Family Life and Modern Society

What happens when the state law redefines what constitutes the family? How far will that law be legislated and what institutions will be affected by it? All these are legitimate questions for us ministering in the Church today.

Are we at the end of an era in which family was considered the foundation of society?

The family is the most ancient and enduring unit of any society. It is the very pillar of society. Whether nuclear or extensive, the family functions as an autonomous social organism. It is shaped by religious precepts, morality, and customs deeper than law and state policies.

But, what happens when the state law redefines what constitutes the family? How far will that law be legislated and what institutions will be affected by it? All these are legitimate questions for us ministering in the Church today.

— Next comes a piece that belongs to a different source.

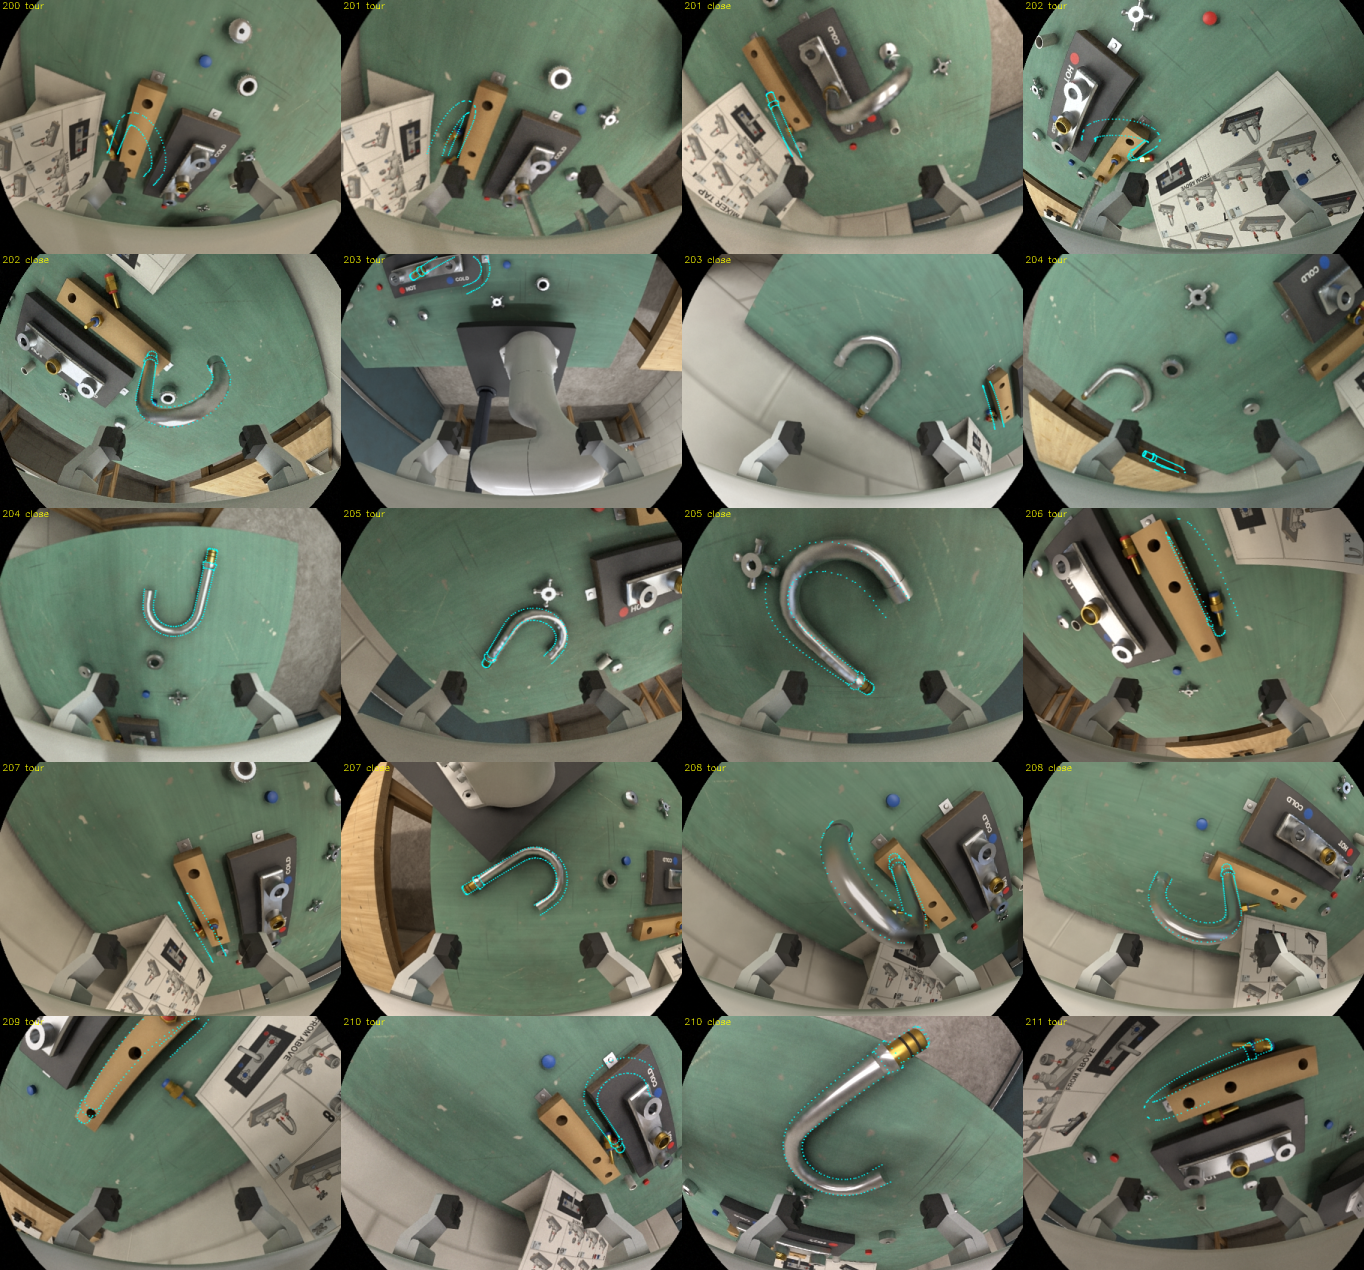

Slowly, our religious liberty is being infringed. This is a cause for concern for many of us, though, from a historical point of view, for us Orthodox, this is nothing new. The Orthodox Church in many countries has been attacked from without, thus limiting her mission and the liturgical life. The cases in Serbia (former Yugoslavia) or Russia are prime examples of the state limiting the expression of religious freedom. However, the Church has survived and risen from the catacombs and persecution because ultimately suffering and death led to the resurrection and a new life of the Church and her members.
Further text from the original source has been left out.